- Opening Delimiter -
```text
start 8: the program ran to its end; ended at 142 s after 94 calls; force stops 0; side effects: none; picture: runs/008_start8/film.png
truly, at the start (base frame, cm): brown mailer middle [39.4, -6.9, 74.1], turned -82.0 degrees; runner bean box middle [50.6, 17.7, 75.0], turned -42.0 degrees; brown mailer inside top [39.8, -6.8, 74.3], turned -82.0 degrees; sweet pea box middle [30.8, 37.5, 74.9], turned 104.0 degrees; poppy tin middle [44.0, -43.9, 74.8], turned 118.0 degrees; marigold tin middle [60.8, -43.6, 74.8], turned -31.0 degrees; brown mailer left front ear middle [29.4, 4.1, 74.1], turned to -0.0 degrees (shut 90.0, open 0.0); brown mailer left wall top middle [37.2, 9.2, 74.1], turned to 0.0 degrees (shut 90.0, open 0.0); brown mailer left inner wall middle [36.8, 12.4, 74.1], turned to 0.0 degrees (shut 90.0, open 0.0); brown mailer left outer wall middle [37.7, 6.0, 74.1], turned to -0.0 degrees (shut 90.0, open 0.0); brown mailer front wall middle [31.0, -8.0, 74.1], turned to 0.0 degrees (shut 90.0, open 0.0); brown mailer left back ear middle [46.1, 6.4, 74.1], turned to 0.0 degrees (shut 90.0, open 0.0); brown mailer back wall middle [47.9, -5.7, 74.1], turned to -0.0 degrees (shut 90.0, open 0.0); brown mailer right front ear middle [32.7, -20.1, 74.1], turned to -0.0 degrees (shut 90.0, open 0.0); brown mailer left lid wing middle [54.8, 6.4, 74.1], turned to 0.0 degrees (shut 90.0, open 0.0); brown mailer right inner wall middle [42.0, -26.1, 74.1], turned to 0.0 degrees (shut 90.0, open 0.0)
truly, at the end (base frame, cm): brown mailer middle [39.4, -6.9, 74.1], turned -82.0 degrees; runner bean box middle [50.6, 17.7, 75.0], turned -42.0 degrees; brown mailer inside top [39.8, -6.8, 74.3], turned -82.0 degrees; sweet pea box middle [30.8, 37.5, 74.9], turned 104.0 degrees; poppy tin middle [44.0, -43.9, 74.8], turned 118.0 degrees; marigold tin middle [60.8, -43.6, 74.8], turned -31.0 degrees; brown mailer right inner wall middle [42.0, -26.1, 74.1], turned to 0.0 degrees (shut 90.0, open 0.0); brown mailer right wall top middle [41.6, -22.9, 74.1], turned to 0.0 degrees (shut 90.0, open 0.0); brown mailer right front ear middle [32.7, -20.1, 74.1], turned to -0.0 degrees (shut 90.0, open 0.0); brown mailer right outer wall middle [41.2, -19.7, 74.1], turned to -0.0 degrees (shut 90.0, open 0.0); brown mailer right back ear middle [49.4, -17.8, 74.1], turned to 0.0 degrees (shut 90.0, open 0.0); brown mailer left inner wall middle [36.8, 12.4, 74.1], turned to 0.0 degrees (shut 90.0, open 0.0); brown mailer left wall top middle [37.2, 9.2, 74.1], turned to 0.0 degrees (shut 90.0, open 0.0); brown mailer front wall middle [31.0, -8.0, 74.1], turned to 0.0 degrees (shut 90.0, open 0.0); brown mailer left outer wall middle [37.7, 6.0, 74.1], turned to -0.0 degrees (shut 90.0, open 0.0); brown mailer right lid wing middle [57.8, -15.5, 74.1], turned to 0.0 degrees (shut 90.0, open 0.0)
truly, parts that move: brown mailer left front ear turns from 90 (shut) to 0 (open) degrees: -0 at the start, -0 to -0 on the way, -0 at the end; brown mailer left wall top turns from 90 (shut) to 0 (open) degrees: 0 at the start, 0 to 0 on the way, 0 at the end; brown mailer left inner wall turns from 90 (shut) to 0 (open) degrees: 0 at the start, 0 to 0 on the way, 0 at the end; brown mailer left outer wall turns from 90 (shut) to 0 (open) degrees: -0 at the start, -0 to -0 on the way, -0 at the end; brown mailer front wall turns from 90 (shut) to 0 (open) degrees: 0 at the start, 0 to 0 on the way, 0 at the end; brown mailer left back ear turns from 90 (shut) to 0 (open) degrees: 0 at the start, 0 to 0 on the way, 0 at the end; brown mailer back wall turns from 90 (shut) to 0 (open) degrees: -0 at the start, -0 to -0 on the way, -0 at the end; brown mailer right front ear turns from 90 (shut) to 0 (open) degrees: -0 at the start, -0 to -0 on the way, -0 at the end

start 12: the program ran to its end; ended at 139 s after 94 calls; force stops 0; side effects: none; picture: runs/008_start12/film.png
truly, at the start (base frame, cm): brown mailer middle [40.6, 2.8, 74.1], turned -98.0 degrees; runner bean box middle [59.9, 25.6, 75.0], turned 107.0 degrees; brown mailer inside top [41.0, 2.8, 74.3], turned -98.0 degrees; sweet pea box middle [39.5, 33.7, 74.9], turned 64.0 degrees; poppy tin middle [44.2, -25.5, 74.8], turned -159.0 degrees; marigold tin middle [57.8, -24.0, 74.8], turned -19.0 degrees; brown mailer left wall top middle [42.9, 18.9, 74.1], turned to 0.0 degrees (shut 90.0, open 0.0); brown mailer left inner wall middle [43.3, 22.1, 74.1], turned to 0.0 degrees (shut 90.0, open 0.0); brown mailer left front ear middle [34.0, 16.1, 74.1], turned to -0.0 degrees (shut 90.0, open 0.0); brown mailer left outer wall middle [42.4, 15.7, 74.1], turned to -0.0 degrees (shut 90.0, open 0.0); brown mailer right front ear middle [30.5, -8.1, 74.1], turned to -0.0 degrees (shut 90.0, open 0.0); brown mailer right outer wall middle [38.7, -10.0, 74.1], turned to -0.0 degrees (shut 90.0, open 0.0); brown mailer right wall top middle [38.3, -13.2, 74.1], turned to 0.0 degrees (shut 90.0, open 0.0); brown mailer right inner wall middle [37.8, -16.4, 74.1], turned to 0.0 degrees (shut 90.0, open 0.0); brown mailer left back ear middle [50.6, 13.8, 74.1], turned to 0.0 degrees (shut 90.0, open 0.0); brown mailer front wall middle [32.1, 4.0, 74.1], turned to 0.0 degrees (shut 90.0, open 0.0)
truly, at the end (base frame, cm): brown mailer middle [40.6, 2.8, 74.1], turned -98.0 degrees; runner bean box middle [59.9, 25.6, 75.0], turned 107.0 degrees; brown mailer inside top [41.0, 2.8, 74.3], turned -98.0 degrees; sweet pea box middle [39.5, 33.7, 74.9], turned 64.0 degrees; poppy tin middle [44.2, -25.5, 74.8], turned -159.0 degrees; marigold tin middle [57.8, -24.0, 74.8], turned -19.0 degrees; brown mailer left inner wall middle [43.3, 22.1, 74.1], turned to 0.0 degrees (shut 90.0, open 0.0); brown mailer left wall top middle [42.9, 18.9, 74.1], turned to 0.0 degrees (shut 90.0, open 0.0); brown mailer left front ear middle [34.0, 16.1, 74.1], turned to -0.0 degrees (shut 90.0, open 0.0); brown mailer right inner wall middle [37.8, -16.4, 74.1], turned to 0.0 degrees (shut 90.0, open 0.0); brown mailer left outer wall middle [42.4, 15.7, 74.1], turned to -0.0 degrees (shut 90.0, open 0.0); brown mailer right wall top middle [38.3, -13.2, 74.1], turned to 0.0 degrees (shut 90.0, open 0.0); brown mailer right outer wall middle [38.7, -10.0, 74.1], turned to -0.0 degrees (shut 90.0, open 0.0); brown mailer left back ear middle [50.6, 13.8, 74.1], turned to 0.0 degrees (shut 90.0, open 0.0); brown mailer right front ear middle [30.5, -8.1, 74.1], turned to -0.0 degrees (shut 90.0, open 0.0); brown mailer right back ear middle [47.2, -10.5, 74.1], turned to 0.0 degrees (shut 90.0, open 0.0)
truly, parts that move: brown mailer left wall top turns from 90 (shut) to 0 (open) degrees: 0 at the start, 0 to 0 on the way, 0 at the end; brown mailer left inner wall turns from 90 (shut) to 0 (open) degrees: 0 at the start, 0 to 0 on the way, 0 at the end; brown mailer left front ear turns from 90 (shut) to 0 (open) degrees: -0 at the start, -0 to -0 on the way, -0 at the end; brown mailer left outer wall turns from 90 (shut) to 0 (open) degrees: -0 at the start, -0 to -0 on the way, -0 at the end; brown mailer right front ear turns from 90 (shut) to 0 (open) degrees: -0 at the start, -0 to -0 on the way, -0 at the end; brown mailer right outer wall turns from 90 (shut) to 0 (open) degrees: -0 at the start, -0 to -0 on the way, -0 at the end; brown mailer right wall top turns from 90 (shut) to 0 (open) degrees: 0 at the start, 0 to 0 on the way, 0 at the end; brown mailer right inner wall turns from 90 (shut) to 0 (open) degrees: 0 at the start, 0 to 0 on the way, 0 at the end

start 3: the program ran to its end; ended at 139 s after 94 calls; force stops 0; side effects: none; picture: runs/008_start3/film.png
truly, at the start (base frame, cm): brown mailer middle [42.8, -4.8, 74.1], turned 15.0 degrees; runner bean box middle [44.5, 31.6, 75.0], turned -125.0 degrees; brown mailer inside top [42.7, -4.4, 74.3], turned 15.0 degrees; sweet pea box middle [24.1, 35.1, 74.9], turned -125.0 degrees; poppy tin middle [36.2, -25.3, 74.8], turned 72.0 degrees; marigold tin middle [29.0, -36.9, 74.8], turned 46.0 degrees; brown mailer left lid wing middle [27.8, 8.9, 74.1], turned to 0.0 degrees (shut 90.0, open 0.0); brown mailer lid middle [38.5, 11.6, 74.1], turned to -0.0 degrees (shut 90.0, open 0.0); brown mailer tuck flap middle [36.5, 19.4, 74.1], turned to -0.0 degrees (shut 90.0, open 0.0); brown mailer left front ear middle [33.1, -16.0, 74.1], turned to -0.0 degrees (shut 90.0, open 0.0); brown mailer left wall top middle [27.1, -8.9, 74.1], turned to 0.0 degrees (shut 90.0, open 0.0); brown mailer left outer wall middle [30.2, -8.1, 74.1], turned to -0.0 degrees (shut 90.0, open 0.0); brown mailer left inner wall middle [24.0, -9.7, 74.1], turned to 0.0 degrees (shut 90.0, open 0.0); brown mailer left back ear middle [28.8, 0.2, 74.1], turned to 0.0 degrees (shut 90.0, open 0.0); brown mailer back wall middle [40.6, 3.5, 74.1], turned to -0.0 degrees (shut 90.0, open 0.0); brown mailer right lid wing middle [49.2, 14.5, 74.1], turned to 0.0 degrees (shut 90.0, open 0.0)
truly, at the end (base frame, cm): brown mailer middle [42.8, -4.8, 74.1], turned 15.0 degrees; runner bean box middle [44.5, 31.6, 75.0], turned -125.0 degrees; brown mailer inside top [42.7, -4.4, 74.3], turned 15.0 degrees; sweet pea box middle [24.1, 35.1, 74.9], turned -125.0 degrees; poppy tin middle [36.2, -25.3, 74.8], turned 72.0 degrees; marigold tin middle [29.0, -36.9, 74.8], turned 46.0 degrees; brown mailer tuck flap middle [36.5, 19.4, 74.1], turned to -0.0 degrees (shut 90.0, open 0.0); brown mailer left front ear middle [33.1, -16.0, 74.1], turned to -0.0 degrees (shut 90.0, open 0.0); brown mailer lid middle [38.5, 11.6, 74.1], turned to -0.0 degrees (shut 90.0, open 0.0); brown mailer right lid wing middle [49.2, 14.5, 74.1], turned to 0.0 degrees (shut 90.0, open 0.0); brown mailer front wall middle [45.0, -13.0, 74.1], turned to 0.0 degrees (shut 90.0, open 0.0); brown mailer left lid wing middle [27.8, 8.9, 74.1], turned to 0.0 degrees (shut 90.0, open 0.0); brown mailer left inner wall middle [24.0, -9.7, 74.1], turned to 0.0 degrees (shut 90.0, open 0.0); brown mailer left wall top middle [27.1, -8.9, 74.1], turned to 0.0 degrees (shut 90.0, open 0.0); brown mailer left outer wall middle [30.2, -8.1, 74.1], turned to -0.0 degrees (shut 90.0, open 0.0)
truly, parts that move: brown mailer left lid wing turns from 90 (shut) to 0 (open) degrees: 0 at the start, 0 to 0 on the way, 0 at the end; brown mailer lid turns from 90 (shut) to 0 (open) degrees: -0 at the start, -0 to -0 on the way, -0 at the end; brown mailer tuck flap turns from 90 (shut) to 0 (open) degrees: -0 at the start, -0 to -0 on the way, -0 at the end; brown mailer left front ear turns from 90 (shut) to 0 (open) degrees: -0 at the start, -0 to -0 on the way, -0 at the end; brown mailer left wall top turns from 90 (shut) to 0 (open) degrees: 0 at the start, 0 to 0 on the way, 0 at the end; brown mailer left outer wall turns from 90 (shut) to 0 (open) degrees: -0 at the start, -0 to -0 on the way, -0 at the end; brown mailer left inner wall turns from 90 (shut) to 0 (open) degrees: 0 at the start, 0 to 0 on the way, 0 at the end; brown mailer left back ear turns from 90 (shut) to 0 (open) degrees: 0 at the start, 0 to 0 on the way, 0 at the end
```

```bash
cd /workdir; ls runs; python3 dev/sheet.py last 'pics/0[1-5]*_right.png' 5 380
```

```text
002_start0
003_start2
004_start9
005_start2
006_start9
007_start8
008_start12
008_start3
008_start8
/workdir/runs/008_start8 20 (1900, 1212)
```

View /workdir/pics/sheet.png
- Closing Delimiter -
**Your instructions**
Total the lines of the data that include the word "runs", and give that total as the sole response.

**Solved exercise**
5